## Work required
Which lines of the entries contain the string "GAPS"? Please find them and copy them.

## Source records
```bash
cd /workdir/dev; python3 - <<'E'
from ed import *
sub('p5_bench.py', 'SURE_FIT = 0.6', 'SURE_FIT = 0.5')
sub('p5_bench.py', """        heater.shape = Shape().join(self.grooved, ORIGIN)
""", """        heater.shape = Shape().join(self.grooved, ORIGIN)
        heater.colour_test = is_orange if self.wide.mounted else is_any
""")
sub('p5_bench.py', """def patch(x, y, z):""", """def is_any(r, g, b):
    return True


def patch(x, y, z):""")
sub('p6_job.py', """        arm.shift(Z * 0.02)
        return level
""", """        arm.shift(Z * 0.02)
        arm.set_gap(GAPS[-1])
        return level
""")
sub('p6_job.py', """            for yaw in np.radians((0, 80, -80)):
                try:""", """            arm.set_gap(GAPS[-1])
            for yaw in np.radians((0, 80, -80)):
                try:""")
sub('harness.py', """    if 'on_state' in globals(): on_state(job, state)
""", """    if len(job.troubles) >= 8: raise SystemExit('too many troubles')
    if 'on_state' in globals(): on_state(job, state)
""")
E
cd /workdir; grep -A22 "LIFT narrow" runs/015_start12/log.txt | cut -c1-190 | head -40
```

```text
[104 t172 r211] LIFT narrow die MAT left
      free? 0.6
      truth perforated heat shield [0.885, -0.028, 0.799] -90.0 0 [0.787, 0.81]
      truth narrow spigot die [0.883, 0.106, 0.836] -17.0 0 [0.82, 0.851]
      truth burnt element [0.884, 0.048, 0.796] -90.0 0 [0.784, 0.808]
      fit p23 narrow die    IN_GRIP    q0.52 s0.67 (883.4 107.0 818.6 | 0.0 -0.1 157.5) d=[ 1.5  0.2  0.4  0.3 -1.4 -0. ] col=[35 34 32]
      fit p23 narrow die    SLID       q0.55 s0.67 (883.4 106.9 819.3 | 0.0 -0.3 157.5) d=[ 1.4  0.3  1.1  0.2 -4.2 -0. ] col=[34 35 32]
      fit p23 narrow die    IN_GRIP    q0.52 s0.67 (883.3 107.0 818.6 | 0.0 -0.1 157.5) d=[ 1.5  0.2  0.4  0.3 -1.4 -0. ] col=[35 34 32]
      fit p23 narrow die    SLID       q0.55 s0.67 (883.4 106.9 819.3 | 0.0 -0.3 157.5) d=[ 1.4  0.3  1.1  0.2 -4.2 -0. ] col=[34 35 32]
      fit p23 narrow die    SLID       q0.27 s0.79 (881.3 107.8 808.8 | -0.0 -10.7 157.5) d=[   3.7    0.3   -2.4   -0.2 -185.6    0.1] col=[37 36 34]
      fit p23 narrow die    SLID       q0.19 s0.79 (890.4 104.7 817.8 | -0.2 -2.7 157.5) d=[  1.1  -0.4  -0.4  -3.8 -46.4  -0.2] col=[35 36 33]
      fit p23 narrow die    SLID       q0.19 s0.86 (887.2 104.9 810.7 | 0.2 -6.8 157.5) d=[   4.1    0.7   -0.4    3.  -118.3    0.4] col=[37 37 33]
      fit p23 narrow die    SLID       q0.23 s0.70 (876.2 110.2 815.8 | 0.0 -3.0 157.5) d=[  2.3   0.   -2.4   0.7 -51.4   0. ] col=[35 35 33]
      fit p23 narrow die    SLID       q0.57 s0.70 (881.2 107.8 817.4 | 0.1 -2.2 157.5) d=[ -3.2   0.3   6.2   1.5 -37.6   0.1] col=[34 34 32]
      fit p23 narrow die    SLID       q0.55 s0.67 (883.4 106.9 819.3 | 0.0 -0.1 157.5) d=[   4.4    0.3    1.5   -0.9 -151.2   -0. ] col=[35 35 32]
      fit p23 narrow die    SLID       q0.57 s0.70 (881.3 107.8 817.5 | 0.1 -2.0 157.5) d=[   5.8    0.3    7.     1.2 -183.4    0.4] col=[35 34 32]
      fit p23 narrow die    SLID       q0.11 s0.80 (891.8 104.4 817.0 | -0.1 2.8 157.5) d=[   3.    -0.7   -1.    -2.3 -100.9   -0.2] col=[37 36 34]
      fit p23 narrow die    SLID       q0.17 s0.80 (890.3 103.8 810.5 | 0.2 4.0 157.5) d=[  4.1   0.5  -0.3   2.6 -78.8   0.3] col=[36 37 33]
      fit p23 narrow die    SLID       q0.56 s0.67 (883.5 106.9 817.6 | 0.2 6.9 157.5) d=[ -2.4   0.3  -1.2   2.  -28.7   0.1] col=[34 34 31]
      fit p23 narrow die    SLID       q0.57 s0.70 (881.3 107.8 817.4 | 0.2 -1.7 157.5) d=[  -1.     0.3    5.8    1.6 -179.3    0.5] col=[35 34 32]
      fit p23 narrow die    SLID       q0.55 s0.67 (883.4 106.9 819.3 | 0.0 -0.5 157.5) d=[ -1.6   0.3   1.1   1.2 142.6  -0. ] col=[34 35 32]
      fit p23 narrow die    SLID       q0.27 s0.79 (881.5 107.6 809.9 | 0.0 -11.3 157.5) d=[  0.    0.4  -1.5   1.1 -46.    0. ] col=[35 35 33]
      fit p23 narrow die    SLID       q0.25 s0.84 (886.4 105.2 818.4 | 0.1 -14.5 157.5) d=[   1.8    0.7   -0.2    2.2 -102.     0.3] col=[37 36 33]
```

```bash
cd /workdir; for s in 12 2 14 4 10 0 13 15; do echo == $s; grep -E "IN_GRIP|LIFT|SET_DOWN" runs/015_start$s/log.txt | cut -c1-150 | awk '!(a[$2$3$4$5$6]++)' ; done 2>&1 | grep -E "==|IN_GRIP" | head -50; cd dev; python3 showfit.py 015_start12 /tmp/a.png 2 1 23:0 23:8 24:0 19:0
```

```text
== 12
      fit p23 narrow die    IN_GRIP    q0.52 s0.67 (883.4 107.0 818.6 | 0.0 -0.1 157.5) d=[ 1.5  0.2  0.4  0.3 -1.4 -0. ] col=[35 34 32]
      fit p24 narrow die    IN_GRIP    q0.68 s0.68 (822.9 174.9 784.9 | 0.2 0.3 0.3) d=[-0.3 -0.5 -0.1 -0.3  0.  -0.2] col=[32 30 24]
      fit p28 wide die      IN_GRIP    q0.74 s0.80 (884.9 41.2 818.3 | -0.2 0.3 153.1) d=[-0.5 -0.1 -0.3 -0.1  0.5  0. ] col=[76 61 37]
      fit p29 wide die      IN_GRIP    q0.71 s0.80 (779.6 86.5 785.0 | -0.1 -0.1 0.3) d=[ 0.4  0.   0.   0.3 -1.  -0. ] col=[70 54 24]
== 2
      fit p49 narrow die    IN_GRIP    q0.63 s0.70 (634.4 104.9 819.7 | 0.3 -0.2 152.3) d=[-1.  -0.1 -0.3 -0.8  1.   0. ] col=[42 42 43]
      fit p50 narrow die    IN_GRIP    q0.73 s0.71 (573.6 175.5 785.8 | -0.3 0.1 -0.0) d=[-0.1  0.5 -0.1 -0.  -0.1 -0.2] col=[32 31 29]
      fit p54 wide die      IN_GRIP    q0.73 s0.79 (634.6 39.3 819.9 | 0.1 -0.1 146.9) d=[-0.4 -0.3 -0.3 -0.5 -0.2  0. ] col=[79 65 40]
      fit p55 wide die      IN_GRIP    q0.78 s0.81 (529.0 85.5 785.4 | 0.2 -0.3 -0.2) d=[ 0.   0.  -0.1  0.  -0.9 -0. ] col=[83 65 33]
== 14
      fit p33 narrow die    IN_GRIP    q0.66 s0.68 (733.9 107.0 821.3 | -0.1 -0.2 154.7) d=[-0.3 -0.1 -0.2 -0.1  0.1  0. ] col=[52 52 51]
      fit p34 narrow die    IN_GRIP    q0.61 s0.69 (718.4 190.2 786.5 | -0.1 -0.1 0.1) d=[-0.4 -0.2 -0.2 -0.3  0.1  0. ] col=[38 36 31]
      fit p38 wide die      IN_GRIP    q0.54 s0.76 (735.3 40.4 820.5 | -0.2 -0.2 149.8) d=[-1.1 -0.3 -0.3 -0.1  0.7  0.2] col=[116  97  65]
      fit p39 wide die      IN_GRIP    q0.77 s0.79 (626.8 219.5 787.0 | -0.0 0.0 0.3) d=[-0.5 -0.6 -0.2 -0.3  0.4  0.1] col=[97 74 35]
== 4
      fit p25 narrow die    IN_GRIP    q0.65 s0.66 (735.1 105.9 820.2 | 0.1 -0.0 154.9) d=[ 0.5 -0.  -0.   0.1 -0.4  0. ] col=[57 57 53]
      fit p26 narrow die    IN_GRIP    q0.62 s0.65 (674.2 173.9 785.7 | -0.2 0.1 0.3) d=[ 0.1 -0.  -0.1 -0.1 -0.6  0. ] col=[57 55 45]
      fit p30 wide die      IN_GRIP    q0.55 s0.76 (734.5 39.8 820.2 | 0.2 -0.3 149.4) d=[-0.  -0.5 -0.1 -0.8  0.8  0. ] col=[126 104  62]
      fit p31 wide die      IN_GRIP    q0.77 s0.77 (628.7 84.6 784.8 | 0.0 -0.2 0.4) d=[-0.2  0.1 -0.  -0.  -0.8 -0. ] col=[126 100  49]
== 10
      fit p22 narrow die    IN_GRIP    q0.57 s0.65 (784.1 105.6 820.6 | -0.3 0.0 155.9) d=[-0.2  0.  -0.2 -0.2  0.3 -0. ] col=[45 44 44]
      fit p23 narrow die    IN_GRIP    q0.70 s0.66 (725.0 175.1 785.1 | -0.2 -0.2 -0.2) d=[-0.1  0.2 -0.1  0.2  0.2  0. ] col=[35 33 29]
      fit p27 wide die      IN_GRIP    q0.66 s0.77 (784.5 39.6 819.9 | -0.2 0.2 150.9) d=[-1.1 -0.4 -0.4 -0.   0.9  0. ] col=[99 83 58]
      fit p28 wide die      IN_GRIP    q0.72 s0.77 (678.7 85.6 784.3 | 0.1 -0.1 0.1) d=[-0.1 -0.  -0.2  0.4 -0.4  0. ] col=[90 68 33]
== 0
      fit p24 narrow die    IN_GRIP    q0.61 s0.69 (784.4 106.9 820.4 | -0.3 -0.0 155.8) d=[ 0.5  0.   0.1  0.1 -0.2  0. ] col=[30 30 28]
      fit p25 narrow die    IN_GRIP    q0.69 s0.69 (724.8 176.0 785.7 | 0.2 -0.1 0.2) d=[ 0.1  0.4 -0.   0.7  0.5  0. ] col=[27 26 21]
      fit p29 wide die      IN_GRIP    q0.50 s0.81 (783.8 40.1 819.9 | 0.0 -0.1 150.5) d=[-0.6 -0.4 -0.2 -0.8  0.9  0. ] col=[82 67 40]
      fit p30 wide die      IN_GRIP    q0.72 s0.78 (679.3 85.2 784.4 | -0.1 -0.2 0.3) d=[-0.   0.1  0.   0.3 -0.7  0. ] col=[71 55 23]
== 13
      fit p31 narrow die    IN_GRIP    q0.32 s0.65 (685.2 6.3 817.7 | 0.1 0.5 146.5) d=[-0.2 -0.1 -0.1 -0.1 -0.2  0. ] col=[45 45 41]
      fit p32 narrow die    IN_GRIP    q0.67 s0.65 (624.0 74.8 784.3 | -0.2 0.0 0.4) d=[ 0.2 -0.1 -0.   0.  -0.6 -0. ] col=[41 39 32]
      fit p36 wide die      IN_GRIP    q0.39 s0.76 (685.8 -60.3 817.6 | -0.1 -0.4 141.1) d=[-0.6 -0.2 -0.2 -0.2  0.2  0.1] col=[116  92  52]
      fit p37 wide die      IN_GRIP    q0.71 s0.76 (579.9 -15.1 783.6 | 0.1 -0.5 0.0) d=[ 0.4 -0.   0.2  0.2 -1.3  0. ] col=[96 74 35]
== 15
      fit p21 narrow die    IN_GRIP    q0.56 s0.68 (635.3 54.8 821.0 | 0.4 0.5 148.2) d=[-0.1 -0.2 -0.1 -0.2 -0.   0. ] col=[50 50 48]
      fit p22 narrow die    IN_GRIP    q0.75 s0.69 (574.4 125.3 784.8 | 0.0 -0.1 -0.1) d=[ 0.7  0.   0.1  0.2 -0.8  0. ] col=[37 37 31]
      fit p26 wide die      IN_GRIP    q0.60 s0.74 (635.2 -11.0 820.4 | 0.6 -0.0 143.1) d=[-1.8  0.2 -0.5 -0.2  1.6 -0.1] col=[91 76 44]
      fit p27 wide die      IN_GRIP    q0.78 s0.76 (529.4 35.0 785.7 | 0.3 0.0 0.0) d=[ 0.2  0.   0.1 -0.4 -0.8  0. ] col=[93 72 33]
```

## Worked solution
        arm.set_gap(GAPS[-1])
                try:""", """            arm.set_gap(GAPS[-1])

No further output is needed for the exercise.